White House To Kurds: Please Just Stay In Iraq
Obama's position has not changed despite U.S.-Kurdistan cooperation against ISIS.


Akbar Shahid Ahmed
Foreign Affairs Reporter, The Huffington Post
Posted: 07/28/2015 | Edited: 1 minutes ago



WASHINGTON -- The Kurds who run their own region in northeastern Iraq should be content with the level of autonomy they have now, the White House said Tuesday in response to a petition asking for President Barack Obama to endorse full Iraqi Kurdish independence.

"The President is committed to the united, federal, and democratic Iraq that is defined in the Iraqi constitution," reads the Obama administration's response to a petition filed more than a year ago, which has since garnered 107,136 signatures.

The administration "will continue to support the efforts of Iraq's political leaders to unify the country and, as part of this commitment, we have encouraged all sides to strengthen their partnerships and to work together to fight against their common enemy" -- namely the extremist Islamic State group, which holds significant territory in western Iraq.

The fight against the militant group has brought more attention to the question of whether Iraq's Kurds should have their own state. The Kurds say that poor relations with Baghdad over the past few years left them unprepared for the extremists' advance in 2014.

Bayan Sami Abdul Rahman, the Kurdistan region's representative to Washington, told The Huffington Post earlier this year that some of the failures in the Kurds' initial efforts against the Islamic State group -- such as leaving Yazidis vulnerable -- occurred because they possessed only the limited weapons they received from Baghdad. "We were effectively under an embargo" while Prime Minister Nouri al-Maliki led the country, Rahman said.

Maliki's government had also undermined the Kurdish region by declining for nearly a year to send it its portion of Iraq's oil revenue -- a situation that was only eased once the U.S. pressured Baghdad and Erbil, the Kurdish capital, to reach a new revenue-sharing agreement in December 2014. The petition asking Obama to endorse Kurdish independence was published during the height of the tensions, on July 23 of last year. It noted the long history of the Iraqi government persecuting Kurds, including by gassing them in the thousands under former dictator Saddam Hussein.
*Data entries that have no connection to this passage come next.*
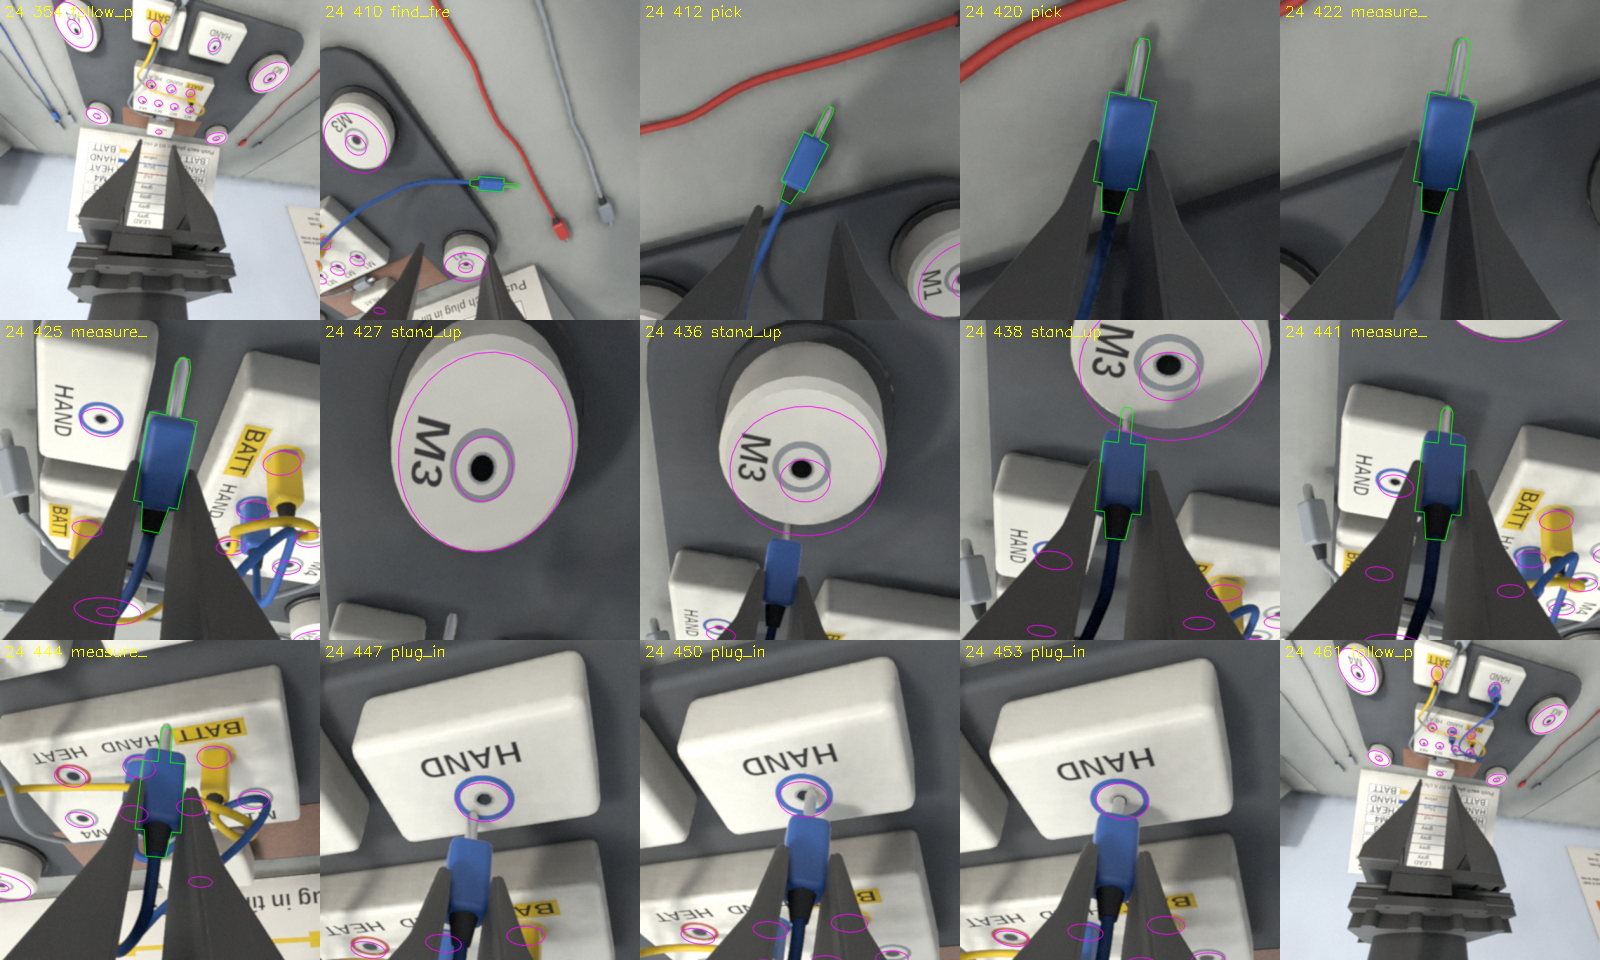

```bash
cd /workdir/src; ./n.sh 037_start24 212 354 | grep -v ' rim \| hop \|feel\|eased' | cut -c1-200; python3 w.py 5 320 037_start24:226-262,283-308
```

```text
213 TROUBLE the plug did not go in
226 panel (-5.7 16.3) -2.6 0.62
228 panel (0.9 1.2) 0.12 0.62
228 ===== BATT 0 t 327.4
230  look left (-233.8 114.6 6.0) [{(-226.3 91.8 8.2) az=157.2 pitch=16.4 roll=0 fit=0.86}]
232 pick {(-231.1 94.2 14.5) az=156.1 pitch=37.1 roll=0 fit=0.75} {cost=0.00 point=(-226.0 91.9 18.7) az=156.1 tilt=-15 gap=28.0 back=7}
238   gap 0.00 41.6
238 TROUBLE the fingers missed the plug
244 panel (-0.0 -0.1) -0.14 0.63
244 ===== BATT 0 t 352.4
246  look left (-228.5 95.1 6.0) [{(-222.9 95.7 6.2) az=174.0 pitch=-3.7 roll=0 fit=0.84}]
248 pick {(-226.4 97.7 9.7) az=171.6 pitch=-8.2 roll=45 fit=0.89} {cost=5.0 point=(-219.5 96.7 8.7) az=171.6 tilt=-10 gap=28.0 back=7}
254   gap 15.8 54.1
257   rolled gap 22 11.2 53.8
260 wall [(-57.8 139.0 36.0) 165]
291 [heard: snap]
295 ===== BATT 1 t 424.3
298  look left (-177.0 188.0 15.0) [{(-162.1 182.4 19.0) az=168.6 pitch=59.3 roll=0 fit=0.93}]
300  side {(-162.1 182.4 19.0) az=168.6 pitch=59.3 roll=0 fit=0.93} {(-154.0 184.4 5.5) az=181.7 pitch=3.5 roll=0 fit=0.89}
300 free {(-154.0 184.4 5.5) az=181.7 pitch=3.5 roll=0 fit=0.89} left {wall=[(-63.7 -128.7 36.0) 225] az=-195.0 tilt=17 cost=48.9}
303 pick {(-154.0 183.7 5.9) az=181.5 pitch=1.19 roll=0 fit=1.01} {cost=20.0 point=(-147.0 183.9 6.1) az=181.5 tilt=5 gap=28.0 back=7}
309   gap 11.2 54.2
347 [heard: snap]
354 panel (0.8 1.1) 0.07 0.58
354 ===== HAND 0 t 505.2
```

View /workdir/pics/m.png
"Denied an independent state of their own, the Kurds have suffered innumerable injustices at the hands of the people ruling them," the petition reads. "The Kurds, already given self-autonomy in part of Iraq, have proven themselves more than able to run a country and are currently fighting against the [Islamic State group]. As such, the Obama Administration should support Kurdish Independence for the betterment of the region and the world."

Since then, U.S. concern and international worries over the losses to the Islamic State forced Maliki out of office and focused attention on the Kurds, who have proven effective against the militant group. The Obama administration has ramped up military support and coordination with the Kurdistan region, and received grateful messages from the Kurdish leadership in return. Kurdistan's leader pointedly declined to echo Republican criticism of the administration's anti-Islamic State strategy during a recent trip to Washington.

Pressured by donors and political expediency, Republicans have gone as far as to suggest that the White House should simply promise the Kurds a state -- ignoring Iraq's status as a sovereign country. That goes a step further than Kurdistan President Massoud Barzani, who has said he would support an eventual referendum on Kurdish independence but not while the Islamic State remains on his region's doorstep.

But Iraq's unity remains far from guaranteed. Baghdad and Erbil have continued to squabble over the critical question of oil revenue, and the Kurds have for months expressed a desire to receive U.S. arms directly rather than through the Baghdad government. The Obama administration has consistently opposed that change in arms shipment policy despite congressional pressure, likely because it would be certain to set off a firestorm in Iraq.

The White House's latest statement shows that it remains cautious -- an important sign as NATO ally Turkey is flexing its muscles over the growing autonomy of the Syrian Kurds, who are part of U.S. plans to combat the Islamic State group.

"Kurds have and will continue to play an important role in the fight against ISIL terrorists, whose brutality has created a significant humanitarian crisis in the region," the White House statement reads, using the administration's preferred acronym for the Islamic State group.